Is this a monkey or a man? It looks like a langur monkey, but if you're visiting India's capital, you might want to look again. That's because the Indian government has just fired 40 Indian men to impersonate langur monkeys to scare away some of the smaller, red-faced macaque monkeys that infest Delhi's parliament and other government buildings.
1000s of macaques monkeys roam the streets and alleys of Delhi, trashing gardens, attacking people for food, and disturbing the legions of humans who sleep in the streets. Unfortunately, Hindus consider the animals sacred -- incarnations of Hanuman, the monkey god -- so the devout often feed them and encourage them to stick around. What to do?
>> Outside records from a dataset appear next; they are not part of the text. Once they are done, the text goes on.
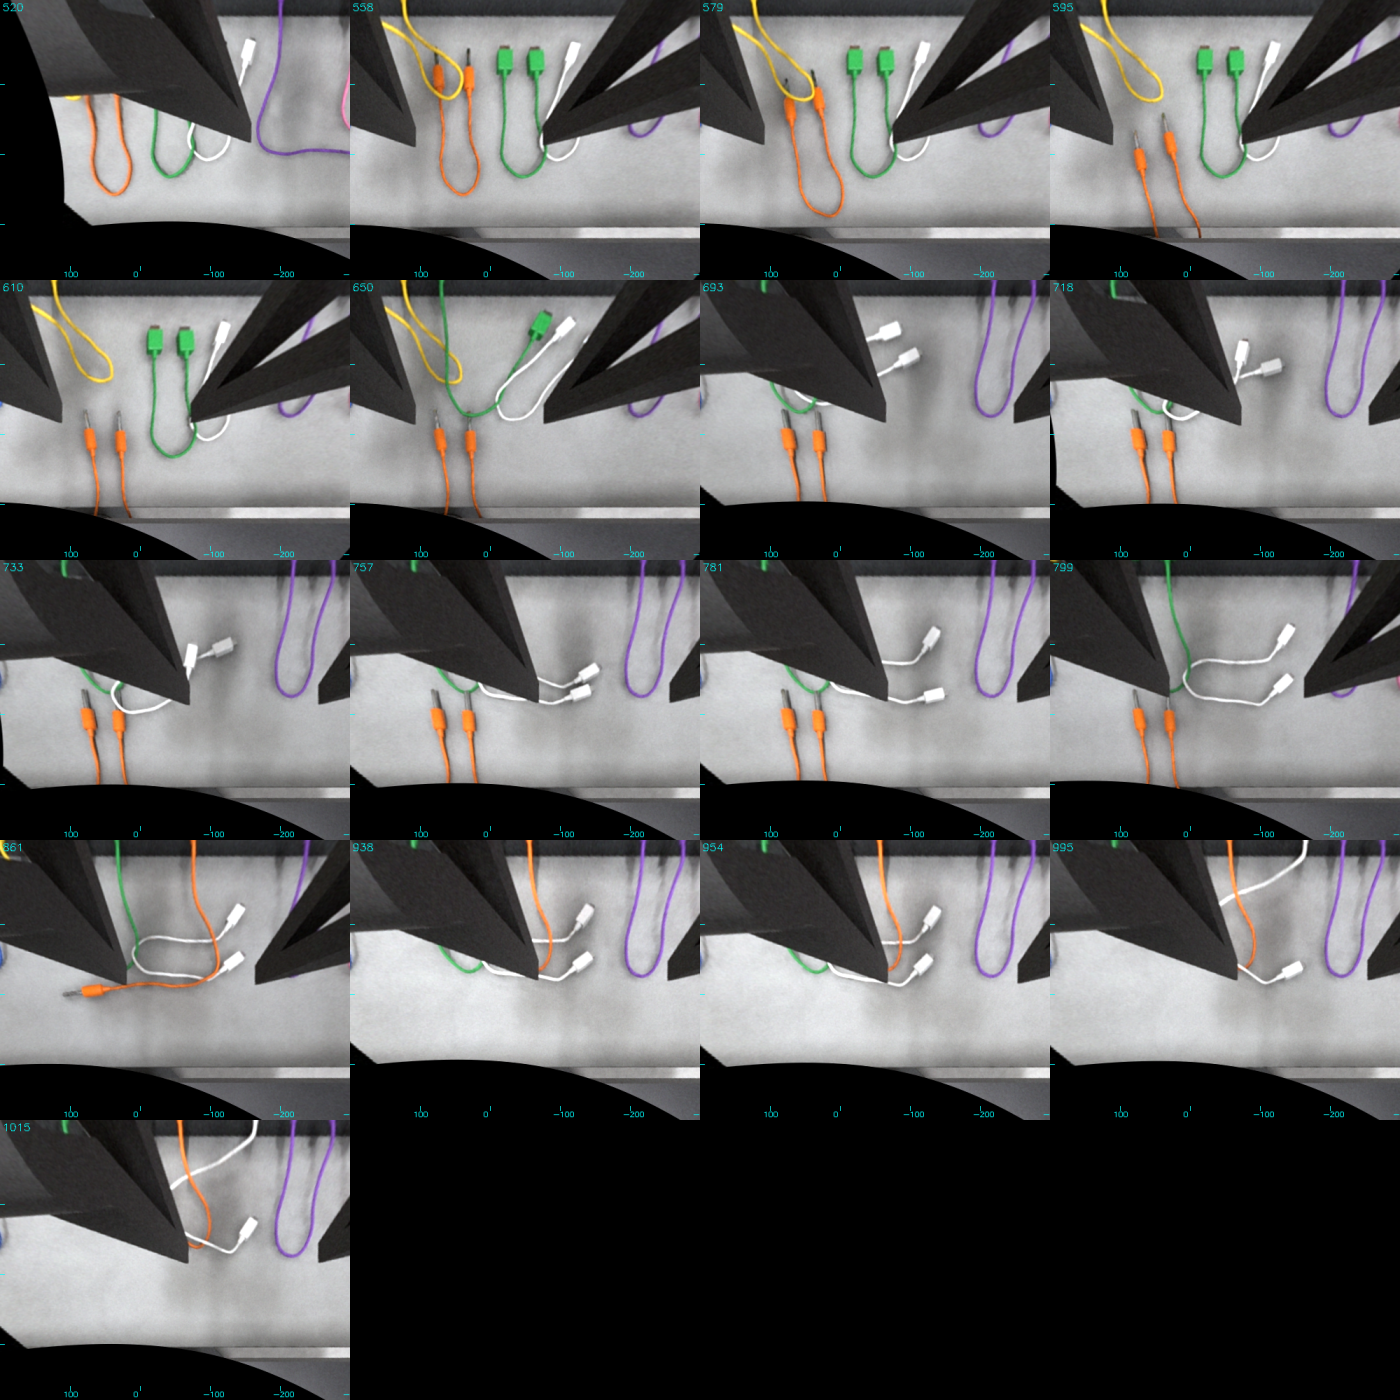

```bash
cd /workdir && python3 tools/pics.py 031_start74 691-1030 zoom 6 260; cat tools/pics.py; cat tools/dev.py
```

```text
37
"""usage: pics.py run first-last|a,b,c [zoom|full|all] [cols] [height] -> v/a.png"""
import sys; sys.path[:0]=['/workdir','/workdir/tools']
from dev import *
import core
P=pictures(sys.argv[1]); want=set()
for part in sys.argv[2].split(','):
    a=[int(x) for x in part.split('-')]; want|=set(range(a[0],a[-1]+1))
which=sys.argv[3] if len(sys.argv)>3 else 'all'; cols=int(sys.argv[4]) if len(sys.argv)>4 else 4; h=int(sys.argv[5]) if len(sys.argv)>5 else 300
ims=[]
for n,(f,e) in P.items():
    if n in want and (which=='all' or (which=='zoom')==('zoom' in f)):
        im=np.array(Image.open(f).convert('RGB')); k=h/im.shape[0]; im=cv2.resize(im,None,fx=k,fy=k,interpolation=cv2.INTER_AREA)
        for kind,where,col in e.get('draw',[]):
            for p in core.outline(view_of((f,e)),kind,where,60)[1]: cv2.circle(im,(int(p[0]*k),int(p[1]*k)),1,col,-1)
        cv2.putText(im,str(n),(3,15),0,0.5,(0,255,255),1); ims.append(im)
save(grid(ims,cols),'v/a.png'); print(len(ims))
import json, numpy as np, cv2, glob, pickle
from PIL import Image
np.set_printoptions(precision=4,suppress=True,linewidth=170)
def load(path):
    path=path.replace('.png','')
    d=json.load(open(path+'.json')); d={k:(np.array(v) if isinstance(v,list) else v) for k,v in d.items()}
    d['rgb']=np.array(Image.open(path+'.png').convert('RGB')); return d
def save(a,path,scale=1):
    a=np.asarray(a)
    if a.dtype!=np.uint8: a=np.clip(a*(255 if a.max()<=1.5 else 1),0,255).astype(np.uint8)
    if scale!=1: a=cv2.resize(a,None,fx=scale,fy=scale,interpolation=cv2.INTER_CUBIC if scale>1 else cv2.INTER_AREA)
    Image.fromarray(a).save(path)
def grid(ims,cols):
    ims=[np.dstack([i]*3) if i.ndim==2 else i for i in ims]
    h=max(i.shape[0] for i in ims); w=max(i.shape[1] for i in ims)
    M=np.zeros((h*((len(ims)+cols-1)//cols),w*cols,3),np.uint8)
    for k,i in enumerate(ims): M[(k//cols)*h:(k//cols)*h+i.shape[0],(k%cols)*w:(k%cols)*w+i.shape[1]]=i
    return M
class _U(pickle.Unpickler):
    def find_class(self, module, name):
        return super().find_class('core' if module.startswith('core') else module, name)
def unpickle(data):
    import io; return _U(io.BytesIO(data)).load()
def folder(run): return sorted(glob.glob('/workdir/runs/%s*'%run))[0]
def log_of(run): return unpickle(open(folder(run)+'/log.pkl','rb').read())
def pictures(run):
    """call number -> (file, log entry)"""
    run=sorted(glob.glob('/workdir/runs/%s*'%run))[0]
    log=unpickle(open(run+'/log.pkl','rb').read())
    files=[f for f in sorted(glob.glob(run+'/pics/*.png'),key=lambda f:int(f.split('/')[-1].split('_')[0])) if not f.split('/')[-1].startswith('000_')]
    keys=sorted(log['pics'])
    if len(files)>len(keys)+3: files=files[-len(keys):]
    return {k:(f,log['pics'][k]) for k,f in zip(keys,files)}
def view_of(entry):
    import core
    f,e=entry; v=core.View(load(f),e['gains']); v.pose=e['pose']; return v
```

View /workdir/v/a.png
Delhi's civic authorities tried using real langurs to keep the macaques away from the parliament buildings. However, after protests from animal rights activists and a court order that keeping monkeys in captivity was cruel, they had to come up with a Plan B.
So, India's Minister for Urban Development told Parliament yesterday, the New Delhi Municipal Corporation has hired "40 young persons" trained to impersonate the langurs and scare the macaques away. Officials of the NDMC called the monkey impersonators "very talented", experts in imitating the whoops and barks of langurs and hiding behind trees to ward off the aggressive animals.
So far the impersonators are only working in and around the parliament buildings -- particularly the defence ministry and the prime minister's office -- but consideration is being given to deploying them on the city's metro trains, where they are a great nuisance, refusing to produce tickets and generally annoying the passengers both inside and on the roofs of the railway cars.
Lesson for Americans: Having the deer and the antelope roam through your country is nothing compared with troops of macaques!